🤖 AI Summary
Nanopore sequencing suffers from high error rates, and existing error-correction methods are limited in the types of codes they support and incur high decoding complexity. This work proposes two algorithms: PrimerSeeker and SynDe. PrimerSeeker efficiently identifies primer sequences within reads, enabling real-time primer detection. SynDe introduces, for the first time, a general low-complexity decoding framework for arbitrary linear error-correcting codes that admit low-complexity graphical representations, directly applicable to raw reads.

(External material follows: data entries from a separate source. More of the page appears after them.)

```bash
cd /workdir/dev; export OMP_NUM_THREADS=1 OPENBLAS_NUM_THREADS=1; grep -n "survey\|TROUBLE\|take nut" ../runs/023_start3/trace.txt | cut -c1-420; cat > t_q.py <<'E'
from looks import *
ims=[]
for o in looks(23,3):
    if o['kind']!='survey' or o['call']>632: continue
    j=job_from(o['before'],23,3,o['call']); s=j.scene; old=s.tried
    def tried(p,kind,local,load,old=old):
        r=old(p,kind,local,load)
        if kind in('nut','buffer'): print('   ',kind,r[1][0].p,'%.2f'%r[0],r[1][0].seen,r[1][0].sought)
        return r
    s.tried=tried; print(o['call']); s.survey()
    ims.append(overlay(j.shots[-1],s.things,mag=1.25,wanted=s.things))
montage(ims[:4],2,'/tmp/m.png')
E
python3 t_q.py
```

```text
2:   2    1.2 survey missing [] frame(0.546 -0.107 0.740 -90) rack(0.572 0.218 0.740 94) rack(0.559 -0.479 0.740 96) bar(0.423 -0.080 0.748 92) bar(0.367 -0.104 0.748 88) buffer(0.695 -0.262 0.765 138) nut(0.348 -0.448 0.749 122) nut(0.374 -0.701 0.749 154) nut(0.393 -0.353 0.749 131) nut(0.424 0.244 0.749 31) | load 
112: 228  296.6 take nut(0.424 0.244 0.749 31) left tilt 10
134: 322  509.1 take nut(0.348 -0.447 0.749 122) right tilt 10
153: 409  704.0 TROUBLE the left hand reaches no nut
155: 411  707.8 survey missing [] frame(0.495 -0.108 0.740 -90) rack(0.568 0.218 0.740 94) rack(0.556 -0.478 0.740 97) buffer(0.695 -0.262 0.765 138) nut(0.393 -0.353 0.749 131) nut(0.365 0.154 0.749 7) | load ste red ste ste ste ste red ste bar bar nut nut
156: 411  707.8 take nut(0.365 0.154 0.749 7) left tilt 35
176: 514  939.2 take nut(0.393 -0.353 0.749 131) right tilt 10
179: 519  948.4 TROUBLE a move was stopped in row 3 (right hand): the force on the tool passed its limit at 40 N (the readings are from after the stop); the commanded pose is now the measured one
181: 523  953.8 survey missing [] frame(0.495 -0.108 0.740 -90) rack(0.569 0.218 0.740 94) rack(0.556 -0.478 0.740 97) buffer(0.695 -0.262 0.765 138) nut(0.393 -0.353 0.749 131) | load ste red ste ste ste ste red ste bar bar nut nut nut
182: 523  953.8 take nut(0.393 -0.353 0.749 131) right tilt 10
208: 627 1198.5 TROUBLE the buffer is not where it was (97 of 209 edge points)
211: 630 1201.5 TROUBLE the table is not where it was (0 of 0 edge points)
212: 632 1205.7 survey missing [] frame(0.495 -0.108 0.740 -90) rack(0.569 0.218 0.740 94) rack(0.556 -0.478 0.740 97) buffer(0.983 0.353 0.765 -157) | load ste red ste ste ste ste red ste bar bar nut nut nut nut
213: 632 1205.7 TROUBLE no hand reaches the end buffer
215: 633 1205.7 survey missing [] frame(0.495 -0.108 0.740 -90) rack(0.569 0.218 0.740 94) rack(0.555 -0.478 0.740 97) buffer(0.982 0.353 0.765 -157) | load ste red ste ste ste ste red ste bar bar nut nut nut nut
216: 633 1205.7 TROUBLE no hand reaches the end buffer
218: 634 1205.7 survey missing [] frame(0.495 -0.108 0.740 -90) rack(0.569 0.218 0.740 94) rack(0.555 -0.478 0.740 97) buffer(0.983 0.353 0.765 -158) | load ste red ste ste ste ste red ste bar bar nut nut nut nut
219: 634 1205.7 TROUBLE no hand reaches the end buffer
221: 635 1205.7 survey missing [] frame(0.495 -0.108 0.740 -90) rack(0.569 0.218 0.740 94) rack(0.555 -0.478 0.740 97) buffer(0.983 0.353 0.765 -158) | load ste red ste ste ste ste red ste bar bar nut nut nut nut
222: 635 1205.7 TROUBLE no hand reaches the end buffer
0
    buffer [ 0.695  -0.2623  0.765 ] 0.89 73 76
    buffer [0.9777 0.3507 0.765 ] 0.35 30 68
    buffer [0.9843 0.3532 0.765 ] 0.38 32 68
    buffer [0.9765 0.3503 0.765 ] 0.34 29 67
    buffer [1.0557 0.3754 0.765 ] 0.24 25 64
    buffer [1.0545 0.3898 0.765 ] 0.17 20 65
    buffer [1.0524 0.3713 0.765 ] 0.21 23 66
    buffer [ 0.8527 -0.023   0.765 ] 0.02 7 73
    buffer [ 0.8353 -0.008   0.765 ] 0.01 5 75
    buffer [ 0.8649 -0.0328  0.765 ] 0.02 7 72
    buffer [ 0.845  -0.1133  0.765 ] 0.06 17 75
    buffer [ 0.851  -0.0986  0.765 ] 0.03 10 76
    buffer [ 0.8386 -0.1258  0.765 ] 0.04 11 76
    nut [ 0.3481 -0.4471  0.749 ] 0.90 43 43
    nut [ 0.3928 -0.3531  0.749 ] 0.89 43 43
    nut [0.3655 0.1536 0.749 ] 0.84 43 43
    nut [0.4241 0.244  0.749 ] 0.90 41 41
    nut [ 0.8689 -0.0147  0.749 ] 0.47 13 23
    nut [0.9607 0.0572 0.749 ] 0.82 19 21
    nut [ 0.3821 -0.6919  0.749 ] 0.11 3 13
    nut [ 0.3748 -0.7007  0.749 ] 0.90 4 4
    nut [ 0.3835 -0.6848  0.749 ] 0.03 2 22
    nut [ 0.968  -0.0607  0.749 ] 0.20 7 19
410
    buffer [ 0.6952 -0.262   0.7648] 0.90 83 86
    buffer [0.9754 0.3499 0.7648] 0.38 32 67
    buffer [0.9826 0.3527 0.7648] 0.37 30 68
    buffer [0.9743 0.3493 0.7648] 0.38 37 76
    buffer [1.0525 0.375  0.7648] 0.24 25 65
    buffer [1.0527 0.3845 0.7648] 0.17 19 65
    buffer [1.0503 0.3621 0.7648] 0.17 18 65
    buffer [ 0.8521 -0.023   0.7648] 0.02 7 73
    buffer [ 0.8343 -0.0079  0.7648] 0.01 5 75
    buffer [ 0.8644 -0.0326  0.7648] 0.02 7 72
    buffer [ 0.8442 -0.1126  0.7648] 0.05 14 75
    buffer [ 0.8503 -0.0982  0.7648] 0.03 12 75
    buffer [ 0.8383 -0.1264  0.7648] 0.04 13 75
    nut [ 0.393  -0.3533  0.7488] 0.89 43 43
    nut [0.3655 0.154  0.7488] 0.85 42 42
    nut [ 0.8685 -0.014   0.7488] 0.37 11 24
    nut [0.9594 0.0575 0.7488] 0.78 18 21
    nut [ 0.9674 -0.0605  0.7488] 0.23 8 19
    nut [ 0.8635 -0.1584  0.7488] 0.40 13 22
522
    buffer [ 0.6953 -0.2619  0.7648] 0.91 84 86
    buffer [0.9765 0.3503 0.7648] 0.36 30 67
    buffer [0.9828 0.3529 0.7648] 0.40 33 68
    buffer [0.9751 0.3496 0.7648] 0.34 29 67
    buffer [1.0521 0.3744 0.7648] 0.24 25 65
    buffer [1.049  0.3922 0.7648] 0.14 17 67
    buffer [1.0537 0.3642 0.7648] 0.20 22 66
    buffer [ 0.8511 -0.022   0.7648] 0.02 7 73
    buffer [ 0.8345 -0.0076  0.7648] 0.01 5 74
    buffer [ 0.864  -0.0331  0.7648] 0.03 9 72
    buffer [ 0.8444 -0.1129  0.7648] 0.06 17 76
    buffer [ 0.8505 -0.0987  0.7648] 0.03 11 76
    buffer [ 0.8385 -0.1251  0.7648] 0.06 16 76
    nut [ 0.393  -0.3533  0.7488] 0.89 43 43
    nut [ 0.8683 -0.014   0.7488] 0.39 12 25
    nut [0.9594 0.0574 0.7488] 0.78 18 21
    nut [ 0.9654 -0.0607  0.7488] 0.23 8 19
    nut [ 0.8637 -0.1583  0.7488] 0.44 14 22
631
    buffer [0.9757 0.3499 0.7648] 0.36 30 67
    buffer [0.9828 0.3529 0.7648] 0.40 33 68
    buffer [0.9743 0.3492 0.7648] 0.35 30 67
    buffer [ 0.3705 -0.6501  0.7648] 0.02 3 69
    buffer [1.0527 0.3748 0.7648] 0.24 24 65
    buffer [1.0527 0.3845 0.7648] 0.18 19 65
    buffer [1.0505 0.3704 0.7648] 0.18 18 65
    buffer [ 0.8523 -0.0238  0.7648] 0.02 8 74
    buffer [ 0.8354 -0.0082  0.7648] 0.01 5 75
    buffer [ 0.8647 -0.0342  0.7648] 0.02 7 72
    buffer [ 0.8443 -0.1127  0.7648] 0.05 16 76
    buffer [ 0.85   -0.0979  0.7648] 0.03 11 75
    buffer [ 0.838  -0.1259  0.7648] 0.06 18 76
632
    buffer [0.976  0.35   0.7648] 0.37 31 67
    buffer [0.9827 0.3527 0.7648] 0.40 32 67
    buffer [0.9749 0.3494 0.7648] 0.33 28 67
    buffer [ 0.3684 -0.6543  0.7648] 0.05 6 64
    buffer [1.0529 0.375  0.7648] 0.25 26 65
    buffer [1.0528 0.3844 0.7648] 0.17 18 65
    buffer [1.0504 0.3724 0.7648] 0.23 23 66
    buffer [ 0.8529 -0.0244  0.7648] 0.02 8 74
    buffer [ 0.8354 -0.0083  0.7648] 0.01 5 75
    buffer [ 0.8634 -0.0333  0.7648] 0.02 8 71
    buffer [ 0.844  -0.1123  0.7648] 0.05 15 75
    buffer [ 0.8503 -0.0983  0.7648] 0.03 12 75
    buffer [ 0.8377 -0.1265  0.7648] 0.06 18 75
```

It further incorporates a confidence-scoring mechanism to filter reliable outputs. By integrating primer detection, syndrome-guided decoding, and periodic marker-enhanced convolutional codes, SynDe achieves error-correction performance comparable to or better than state-of-the-art methods while substantially reducing computational time complexity.
📝 Abstract
Nanopore sequencing technology remains highly error-prone, making efficient error correction essential in DNA-based data storage. Prior work addressed high error rates using convolutional codes with their decoder coupled with the basecaller, but such approaches only accommodate a limited number of code classes and incur significant decoding complexity. To overcome these limitations, we propose two algorithms: PrimerSeeker, which efficiently detects primer sequences in raw nanopore sequencing reads, and SynDe, a decoder that operates on the same raw reads and supports any linear error correction code with a low-complexity graphical representation. PrimerSeeker provides primer location estimates close to those of existing approaches while being better suited for real-time primer detection during sequencing. SynDe performs well with convolutional codes augmented with periodic markers, often approaching or exceeding the performance of existing algorithms with a lower time complexity. Remarkably, the confidence scores produced by SynDe reliably identify which of its outputs should be discarded.